Example Processing System for Polarized Pooling
[0095]
[0096]The processing system 700 includes a central processing unit (CPU) 702, which in some examples may be a multi-core CPU. Instructions executed at the CPU 702 may be loaded, for example, from a program memory associated with the CPU 702 or may be loaded from a memory partition (e.g., a partition of a memory 724).
[0097]The processing system 700 also includes additional processing components tailored to specific functions, such as a graphics processing unit (GPU) 704, a digital signal processor (DSP) 706, a neural processing unit (NPU) 708, a multimedia component 710 (e.g., a multimedia processing unit), and a wireless connectivity component 712.
[0098]An NPU, such as the NPU 708, is generally a specialized circuit configured for implementing the control and arithmetic logic for executing machine learning algorithms, such as algorithms for processing artificial neural networks (ANNs), deep neural networks (DNNs), random forests (RFs), and the like. An NPU may sometimes alternatively be referred to as a neural signal processor (NSP), tensor processing unit (TPU), neural network processor (NNP), intelligence processing unit (IPU), vision processing unit (VPU), or graph processing unit.
[0099]NPUs, such as the NPU 708, are configured to accelerate the performance of common machine learning tasks, such as image classification, machine translation, object detection, and various other predictive models. In some examples, a plurality of NPUs may be instantiated on a single chip, such as a system on a chip (SoC), while in other examples the NPUs may be part of a dedicated neural-network accelerator.
[0100]NPUs may be optimized for training or inference, or in some cases configured to balance performance between both. For NPUs that are capable of performing both training and inference, the two tasks may still generally be performed independently.
[0101]NPUs designed to accelerate training are generally configured to accelerate the optimization of new models, which is a highly compute-intensive operation that involves inputting an existing dataset (often labeled or tagged), iterating over the dataset, and then adjusting model parameters, such as weights and biases, in order to improve model performance. Generally, optimizing based on a wrong prediction involves propagating back through the layers of the model and determining gradients to reduce the prediction error.
[0102]NPUs designed to accelerate inference are generally configured to operate on complete models. Such NPUs may thus be configured to input a new piece of data and rapidly process this piece of data through an already trained model to generate a model output (e.g., an inference).
[0103]In some implementations, the NPU 708 is a part of one or more of the CPU 702, the GPU 704, and/or the DSP 706.
[0104]In some examples, the wireless connectivity component 712 may include subcomponents, for example, for third generation (3G) connectivity, fourth generation (4G) connectivity (e.g., Long-Term Evolution (LTE)), fifth generation (5G) connectivity (e.g., New Radio (NR)), Wi-Fi connectivity, Bluetooth connectivity, and other wireless data transmission standards. The wireless connectivity component 712 is further coupled to one or more antennas 714.
[0105]The processing system 700 may also include one or more sensor processing units 716 associated with any manner of sensor, one or more image signal processors (ISPs) 718 associated with any manner of image sensor, and/or a navigation processor 720, which may include satellite-based positioning system components (e.g., GPS or GLONASS) as well as inertial positioning system components.
[0106]The processing system 700 may also include one or more input and/or output devices 722, such as screens, touch-sensitive surfaces (including touch-sensitive displays), physical buttons, speakers, microphones, and the like.
[0107]In some examples, one or more of the processors of the processing system 700 may be based on an ARM or RISC-V instruction set.
[0108]The processing system 700 also includes a memory 724, which is representative of one or more static and/or dynamic memories, such as a dynamic random access memory, a flash-based static memory, and the like.
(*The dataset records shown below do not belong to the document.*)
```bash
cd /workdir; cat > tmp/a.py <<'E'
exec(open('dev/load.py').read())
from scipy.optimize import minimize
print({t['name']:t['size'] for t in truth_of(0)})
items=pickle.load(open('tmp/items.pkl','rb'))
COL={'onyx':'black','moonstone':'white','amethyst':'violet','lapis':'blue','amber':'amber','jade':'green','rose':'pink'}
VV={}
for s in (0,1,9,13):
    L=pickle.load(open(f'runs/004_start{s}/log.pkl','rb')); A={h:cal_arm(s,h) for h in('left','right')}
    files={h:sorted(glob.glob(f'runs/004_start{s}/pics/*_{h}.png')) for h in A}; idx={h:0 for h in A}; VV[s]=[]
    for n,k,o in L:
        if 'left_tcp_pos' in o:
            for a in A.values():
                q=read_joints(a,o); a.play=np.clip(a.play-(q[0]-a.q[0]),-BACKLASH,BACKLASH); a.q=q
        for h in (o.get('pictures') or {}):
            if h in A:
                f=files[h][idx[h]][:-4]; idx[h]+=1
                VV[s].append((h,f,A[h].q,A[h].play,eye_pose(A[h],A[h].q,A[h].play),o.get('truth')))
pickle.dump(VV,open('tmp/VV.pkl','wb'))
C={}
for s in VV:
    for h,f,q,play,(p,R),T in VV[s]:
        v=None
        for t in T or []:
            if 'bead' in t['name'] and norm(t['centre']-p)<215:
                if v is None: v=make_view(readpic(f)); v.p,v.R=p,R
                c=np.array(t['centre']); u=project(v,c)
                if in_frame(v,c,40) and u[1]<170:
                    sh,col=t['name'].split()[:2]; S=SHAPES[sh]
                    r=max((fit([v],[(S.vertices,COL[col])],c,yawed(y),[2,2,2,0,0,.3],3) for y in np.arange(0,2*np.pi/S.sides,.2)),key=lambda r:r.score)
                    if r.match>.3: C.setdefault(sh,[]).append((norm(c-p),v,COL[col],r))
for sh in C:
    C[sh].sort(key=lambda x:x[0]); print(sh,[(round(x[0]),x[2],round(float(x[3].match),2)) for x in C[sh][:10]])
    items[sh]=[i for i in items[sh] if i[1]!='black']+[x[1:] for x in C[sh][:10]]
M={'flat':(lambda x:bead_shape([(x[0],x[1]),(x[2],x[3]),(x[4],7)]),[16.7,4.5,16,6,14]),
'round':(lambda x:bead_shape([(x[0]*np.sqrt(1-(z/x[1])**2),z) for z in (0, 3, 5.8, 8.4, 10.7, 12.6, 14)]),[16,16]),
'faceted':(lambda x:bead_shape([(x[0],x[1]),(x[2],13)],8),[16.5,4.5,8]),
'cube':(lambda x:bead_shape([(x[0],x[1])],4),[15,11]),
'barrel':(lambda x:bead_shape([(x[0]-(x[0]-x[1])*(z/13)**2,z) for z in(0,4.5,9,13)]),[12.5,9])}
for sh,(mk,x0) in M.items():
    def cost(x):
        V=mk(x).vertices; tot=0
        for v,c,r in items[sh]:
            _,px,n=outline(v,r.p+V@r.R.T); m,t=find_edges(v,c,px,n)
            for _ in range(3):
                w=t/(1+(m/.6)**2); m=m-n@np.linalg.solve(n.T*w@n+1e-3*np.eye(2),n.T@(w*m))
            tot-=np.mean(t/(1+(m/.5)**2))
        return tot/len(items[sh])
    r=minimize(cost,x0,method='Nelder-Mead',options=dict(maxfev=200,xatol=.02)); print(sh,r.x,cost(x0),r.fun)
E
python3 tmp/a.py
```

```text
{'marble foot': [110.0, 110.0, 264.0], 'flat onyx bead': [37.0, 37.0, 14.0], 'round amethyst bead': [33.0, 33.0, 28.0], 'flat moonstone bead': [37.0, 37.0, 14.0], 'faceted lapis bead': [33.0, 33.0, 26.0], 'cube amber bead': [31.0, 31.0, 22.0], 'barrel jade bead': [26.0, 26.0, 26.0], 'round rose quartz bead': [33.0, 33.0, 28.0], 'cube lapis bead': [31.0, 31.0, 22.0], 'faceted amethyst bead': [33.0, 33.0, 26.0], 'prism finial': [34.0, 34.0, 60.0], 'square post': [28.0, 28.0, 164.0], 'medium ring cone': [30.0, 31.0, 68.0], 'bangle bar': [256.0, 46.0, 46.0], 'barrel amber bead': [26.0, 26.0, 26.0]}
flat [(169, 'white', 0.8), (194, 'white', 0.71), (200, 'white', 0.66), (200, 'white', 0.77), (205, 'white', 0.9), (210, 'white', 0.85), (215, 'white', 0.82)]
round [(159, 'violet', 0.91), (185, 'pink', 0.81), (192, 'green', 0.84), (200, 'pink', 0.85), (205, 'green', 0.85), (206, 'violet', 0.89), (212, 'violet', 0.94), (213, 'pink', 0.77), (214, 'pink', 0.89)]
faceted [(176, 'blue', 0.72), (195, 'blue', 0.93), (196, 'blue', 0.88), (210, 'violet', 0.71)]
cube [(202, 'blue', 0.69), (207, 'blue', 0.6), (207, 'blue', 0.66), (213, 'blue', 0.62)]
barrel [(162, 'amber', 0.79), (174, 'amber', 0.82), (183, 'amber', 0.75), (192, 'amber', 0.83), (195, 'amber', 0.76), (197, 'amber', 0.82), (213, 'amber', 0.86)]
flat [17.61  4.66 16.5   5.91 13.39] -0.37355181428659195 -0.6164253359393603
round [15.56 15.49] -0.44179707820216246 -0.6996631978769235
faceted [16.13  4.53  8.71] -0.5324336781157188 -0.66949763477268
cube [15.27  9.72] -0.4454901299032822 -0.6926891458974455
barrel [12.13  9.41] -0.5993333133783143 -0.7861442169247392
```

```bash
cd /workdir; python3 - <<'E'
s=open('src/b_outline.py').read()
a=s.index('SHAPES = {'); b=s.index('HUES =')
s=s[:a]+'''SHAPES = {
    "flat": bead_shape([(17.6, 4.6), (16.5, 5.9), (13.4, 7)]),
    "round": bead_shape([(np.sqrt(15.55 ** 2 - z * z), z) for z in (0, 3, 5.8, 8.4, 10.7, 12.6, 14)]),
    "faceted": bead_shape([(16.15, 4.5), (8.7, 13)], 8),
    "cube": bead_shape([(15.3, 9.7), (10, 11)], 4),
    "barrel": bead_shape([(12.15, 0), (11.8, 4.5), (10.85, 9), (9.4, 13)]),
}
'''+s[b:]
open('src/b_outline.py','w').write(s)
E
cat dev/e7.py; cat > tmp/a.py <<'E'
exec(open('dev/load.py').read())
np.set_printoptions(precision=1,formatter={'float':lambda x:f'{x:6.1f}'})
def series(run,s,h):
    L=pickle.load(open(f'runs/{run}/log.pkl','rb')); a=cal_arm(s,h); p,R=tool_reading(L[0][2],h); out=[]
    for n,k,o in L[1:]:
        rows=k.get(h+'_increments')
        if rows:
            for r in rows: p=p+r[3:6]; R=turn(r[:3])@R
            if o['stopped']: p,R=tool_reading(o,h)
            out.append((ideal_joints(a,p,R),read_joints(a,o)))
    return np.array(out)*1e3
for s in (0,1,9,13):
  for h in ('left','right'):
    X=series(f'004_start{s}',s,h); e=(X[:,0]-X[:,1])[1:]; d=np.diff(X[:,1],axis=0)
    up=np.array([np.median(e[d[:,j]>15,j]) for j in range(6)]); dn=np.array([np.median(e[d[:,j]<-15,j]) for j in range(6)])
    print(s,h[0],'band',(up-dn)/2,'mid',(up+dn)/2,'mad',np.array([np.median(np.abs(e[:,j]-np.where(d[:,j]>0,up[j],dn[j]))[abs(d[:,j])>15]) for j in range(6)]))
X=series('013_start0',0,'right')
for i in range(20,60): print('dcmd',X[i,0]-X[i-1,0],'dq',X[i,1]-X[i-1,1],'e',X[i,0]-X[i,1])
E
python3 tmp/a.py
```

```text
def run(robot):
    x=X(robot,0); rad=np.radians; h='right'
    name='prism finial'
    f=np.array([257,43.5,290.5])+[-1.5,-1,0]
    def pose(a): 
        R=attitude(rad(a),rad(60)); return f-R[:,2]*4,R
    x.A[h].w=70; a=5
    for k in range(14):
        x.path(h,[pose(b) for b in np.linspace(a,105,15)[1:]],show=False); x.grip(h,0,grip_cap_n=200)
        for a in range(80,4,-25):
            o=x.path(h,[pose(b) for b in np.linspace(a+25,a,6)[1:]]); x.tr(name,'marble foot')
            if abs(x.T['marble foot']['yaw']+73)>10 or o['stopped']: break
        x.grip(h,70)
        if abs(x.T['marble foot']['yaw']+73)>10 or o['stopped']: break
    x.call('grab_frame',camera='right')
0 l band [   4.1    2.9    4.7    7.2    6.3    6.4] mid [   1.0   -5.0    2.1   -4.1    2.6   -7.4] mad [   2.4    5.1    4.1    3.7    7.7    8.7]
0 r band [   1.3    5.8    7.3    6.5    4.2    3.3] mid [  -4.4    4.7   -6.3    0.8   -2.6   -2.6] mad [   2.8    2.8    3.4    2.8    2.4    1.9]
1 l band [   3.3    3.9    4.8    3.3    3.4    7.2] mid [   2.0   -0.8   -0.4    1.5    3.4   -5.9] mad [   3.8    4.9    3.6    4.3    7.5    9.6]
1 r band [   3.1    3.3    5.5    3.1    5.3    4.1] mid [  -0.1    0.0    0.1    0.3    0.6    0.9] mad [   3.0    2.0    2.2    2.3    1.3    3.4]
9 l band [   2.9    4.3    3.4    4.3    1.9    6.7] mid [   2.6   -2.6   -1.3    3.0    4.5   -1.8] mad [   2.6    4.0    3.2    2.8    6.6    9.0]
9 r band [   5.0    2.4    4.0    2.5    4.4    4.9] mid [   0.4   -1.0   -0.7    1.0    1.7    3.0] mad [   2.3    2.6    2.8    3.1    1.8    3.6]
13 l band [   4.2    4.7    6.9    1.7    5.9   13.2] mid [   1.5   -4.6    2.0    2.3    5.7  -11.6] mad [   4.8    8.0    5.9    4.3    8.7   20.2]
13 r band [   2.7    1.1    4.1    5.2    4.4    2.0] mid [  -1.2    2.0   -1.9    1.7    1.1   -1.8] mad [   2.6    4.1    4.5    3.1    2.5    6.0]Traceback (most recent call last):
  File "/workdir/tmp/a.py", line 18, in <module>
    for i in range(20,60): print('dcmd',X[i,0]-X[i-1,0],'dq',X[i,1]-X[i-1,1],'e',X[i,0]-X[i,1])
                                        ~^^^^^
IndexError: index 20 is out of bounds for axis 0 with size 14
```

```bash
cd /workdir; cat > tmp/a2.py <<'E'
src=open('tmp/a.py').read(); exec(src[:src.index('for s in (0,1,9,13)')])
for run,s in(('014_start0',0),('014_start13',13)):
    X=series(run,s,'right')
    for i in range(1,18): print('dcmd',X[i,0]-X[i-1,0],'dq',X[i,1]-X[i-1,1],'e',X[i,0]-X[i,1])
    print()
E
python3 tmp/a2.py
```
In this example, the memory 724 includes computer-executable components, which may be executed by one or more of the aforementioned processors of the processing system 700.
[0109]In particular, in this example, the memory 724 includes a correlation component 724A and a polarized pooling component 724B. Although not depicted in the illustrated example, the memory 724 may also include other components, such as an inferencing or generation component to manage the generation of output predictions using trained machine learning models, a training component used to train or update the machine learning model(s), and the like. Though depicted as discrete components for conceptual clarity in
[0110]As illustrated, the memory 724 also includes a set of model parameters 724C (e.g., parameters of one or more machine learning models, such as weights and/or biases, used to generate model output). For example, as discussed above, the model parameters 724C may include learned parameters for an attention-based machine learning model (e.g., a model that uses attention and/or normalization operations). Although not depicted in the illustrated example, the memory 724 may also include other data such as training data.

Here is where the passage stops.